Kegiatan konservasi penanaman mangrove oleh Perum Jasa Tirta I. (foto : Humas PJT I)

SURABAYA (global-news.co.id) –  Sinergi dan kolaborasi terus dilakukan Perum Jasa Tirta (PJT) I sebagai upaya menjaga Sumber Daya Air. Kali ini PJT I bersama dengan PT Pertamina (Persero) Refinery Unit IV melakukan konservasi di area Wilayah Sungai (WS) Serayu Bogowonto.

Kegiatan ini merupakan agenda kerjasama kedua belah pihak pada tahun 2022 dan sebagai bentuk pelayanan manfaat langsung atas pembayaran Biaya Jasa Pengelolaan Sumber Daya Air (BJPSDA) oleh PT Pertamina (Persero) RU IV untuk penggunaan air Sungai Donan di tahun 2022.

Program pengelolaan sumber daya air tersebut dilaksanakan berupa penanaman 50.000 batang tanaman mangrove.

Direktur Operasional PJT I, Milfan Rantawi, menyampaikan, kegiatan ini menjadi kegiatan rutin yang dilakukan perusahaan. Tujuannya melestarikan sumber daya air yang ada di WS Serayu Bogowonto, sehingga air dapat terus mengalir secara berkelanjutan.

“Penanaman mangrove ini telah berjalan selama 3 tahun berturut-turut. Dan tentunya diharapkan dapat terus terprogram ke depannya,” kata Milfan, Kamis (28/4).
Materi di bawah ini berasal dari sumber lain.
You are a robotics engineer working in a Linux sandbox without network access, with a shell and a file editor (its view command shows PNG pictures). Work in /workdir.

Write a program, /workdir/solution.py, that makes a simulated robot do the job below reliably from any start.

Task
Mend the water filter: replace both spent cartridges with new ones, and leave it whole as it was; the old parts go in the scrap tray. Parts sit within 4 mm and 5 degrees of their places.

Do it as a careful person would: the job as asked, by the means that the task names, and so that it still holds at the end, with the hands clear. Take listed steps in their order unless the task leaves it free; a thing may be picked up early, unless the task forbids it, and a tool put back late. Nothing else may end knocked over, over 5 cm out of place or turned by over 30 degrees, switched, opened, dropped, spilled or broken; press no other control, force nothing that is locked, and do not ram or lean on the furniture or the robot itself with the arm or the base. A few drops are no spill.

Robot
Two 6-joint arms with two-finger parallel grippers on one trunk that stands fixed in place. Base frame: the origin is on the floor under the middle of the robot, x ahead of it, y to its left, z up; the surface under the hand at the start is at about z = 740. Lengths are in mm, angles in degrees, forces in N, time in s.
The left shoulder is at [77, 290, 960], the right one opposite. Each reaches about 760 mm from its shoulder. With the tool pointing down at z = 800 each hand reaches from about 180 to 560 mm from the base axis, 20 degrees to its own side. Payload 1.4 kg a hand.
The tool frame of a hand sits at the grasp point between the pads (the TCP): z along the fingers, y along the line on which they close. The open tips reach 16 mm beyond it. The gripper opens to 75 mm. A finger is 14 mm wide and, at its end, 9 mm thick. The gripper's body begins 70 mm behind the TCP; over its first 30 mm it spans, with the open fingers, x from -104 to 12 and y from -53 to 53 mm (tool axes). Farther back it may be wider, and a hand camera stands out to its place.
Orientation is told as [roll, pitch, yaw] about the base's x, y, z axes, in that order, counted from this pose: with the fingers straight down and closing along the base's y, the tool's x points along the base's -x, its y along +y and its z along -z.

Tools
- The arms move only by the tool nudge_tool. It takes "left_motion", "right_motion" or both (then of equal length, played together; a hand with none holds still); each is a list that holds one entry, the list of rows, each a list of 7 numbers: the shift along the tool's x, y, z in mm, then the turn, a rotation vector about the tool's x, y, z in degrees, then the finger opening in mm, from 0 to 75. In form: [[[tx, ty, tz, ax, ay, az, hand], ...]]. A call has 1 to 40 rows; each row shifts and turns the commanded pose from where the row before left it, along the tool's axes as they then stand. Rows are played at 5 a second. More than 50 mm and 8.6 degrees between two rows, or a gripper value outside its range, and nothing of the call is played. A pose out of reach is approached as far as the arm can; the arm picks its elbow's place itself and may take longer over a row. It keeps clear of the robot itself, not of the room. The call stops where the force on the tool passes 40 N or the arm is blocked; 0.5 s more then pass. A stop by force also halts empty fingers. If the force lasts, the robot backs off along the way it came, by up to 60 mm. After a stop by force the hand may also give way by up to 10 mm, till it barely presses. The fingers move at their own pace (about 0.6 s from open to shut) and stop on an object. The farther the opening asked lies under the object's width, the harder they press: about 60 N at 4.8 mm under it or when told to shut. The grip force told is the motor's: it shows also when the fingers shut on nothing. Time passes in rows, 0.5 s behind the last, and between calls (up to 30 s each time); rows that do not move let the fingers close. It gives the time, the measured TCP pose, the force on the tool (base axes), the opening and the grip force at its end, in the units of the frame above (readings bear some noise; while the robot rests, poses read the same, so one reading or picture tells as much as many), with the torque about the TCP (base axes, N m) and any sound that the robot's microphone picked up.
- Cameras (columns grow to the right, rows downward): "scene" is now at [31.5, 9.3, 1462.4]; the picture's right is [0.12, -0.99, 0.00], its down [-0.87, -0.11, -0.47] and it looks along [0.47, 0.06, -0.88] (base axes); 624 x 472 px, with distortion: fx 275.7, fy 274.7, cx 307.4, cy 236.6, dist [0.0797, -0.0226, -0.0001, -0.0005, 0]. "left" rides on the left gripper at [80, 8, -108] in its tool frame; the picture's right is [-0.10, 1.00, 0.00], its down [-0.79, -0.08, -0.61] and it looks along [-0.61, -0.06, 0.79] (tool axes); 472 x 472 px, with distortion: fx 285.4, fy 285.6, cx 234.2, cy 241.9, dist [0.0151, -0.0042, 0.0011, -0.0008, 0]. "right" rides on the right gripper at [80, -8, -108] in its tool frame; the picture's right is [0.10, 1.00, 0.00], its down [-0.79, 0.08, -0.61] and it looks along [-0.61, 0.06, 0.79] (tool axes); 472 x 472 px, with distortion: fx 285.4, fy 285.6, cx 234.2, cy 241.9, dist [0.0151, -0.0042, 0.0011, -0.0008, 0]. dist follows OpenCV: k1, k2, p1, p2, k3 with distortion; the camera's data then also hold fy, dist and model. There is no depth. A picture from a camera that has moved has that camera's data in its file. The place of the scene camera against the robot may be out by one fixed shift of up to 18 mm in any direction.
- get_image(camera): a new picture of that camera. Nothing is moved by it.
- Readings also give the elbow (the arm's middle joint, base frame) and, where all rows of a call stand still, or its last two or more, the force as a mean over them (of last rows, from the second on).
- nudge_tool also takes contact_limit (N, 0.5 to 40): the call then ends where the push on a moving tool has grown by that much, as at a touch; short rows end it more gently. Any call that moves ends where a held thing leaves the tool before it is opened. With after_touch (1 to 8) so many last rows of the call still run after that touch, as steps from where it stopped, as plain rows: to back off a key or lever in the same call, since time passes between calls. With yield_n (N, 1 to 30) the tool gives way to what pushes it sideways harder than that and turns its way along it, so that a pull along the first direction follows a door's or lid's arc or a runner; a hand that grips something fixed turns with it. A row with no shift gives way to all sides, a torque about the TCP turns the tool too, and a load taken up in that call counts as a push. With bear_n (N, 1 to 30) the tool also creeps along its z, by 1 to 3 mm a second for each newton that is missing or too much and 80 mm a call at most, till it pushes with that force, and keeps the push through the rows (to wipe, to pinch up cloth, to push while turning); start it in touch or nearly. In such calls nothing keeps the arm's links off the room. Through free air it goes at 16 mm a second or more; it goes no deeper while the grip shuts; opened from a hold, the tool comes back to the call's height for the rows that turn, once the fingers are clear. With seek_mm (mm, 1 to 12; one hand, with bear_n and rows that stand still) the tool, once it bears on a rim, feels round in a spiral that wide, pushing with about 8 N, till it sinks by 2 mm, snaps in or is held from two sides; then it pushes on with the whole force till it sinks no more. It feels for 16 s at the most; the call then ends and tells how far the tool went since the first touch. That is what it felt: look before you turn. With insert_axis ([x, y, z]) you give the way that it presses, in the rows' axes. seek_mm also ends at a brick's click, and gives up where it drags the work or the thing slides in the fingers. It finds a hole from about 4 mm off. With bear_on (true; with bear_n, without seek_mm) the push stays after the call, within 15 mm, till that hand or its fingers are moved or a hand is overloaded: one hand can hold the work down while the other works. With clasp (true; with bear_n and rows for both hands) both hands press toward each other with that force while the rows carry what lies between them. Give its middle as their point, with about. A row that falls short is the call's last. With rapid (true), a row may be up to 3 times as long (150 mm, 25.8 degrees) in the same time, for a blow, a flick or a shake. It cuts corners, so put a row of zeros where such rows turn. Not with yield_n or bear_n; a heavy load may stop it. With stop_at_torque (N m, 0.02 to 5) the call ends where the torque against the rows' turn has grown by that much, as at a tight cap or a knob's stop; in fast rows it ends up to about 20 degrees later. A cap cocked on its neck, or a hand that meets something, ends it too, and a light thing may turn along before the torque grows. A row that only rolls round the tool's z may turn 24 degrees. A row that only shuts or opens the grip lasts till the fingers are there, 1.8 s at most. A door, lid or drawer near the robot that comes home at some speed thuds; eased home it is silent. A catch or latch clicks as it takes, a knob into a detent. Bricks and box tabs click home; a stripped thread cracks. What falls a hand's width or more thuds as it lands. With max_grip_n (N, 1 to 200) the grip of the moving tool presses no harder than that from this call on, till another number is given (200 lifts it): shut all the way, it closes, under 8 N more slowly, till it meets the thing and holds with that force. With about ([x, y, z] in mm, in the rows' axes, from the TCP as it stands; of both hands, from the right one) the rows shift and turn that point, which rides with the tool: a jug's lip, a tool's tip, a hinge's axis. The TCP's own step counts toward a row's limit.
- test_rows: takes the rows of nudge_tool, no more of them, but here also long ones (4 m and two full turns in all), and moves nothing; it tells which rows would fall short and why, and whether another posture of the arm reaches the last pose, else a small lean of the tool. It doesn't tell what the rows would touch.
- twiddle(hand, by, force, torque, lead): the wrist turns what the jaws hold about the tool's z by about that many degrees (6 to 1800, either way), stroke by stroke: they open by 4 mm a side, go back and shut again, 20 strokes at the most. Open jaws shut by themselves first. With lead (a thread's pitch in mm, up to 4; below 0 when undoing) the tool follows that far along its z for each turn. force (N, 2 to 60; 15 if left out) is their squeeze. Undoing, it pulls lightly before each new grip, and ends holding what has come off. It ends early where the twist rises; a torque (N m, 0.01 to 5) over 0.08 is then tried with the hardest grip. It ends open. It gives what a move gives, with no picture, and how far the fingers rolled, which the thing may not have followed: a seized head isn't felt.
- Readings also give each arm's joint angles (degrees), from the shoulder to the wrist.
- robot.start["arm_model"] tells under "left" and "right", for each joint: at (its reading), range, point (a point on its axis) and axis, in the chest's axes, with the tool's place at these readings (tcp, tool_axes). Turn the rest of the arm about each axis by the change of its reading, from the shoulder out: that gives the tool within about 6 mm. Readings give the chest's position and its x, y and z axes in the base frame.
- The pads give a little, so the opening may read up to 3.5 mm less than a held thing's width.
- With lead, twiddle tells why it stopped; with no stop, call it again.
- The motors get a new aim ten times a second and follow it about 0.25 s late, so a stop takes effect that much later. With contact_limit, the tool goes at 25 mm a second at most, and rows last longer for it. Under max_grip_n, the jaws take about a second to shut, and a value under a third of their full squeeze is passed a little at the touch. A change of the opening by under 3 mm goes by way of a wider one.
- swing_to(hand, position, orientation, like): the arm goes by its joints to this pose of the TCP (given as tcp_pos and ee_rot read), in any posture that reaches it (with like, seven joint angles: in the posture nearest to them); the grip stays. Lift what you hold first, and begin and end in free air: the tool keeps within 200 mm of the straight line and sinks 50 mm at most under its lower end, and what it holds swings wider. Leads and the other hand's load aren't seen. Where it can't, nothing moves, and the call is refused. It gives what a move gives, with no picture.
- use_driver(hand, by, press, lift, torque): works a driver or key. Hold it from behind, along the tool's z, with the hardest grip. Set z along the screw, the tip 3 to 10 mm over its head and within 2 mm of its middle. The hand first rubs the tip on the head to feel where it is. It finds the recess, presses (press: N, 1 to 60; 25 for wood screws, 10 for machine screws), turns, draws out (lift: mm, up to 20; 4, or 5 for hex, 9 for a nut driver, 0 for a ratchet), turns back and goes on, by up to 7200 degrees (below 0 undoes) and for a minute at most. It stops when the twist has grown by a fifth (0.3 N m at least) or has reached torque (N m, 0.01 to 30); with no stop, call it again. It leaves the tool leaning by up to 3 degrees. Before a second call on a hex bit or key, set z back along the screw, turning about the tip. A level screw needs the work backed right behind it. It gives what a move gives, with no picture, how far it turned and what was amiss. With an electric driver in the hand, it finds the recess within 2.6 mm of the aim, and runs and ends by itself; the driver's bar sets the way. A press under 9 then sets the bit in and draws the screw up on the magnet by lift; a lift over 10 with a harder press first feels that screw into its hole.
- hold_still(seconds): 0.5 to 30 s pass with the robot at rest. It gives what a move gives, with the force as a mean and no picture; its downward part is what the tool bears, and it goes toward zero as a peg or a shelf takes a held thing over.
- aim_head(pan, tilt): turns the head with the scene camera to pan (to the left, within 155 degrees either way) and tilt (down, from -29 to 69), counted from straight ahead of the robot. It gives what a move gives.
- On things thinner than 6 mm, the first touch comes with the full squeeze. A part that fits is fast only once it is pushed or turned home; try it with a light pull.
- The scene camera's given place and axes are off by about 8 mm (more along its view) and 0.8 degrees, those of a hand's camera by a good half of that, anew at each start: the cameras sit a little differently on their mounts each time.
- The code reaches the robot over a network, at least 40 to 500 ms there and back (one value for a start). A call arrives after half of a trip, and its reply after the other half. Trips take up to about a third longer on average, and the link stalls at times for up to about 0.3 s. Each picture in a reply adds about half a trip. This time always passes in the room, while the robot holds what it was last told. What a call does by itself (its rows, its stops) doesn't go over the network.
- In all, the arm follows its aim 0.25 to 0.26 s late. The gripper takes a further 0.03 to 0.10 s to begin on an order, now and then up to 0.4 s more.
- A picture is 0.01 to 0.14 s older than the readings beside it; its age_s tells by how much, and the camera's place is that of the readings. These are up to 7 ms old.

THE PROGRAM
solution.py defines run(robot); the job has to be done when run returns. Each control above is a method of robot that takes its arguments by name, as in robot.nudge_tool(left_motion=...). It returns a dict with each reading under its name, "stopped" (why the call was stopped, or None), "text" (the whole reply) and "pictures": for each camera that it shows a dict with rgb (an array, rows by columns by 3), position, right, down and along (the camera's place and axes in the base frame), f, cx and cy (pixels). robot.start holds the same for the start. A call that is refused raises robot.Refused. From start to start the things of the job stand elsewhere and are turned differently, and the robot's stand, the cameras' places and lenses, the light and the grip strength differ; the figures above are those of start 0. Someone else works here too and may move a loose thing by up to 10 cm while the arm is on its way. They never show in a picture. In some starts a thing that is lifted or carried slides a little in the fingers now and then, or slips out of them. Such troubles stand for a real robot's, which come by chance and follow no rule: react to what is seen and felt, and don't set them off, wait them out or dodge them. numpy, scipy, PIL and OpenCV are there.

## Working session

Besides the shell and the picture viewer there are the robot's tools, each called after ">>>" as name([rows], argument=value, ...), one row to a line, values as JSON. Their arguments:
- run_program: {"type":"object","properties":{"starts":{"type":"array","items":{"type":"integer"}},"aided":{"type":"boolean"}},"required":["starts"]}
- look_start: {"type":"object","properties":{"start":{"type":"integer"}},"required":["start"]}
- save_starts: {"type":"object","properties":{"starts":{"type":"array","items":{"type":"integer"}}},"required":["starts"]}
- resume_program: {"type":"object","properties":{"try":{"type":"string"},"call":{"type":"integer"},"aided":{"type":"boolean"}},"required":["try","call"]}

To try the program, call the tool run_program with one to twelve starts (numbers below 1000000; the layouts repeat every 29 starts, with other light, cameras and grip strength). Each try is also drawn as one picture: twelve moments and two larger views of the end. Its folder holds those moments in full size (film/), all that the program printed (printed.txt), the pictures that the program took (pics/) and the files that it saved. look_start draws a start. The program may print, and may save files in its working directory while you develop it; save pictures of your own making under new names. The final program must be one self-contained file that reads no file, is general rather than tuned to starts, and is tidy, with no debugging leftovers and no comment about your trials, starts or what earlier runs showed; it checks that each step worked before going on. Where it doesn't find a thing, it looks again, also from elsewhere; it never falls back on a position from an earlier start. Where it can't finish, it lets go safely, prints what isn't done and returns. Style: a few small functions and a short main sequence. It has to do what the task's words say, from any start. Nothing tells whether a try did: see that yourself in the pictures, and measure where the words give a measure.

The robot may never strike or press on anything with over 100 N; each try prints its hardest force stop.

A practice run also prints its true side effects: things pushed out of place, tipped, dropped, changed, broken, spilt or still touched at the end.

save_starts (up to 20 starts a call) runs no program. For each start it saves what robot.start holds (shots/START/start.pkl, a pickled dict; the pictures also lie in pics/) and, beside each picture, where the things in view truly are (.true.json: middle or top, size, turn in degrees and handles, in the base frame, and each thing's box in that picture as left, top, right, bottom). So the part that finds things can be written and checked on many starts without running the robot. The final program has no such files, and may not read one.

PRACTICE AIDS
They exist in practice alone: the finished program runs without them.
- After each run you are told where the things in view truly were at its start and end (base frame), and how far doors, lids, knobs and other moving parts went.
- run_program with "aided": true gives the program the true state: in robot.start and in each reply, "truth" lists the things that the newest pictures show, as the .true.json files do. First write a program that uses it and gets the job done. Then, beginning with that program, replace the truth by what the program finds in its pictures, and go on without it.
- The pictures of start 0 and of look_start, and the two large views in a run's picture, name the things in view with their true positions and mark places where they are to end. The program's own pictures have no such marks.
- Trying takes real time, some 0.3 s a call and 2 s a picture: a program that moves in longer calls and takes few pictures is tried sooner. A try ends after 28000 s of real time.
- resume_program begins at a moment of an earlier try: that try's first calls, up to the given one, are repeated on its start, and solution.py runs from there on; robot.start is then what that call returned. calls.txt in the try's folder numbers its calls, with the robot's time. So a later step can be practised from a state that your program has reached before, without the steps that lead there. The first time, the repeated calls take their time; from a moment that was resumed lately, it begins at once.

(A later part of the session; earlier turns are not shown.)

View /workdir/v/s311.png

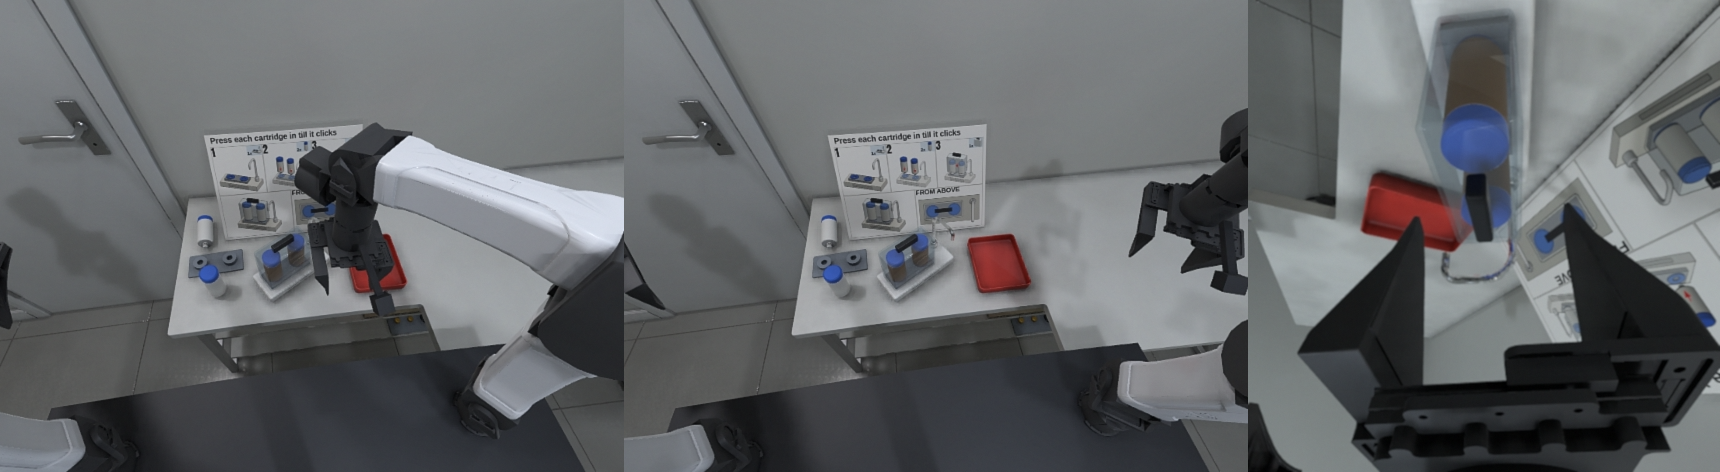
Namun, ia mengatakan ada sedikit perubahan dari tahun lalu. Jika sebelumnya tanaman yang digunakan untuk kegiatan konservasi adalah campuran dari tanaman keras dan mangrove, tahun ini hanya menggunakan tanaman mangrove.

“Tahun ini kita fokus ke mangrove, sekaligus sebagai upaya mendukung mitra binaan dari PT Pertamina (Persero) RU IV. Kami tentunya mendukung mitra binaan dalam hal ini UMKM binaan Pertamina. Hal ini sebagai bentuk sinergi BUMN sekaligus juga upaya untuk tetap melaksanakan tupoksi PJT I dalam hal konservasi SDA,” tuturnya.

PJT I menyadari pentingnya mitra dalam hal pengelolaan SDA. Kegiatan konservasi akan terus digiatkan dengan seluruh mitra perusahaan yang tersebar di WS Brantas hingga Toba Asahan.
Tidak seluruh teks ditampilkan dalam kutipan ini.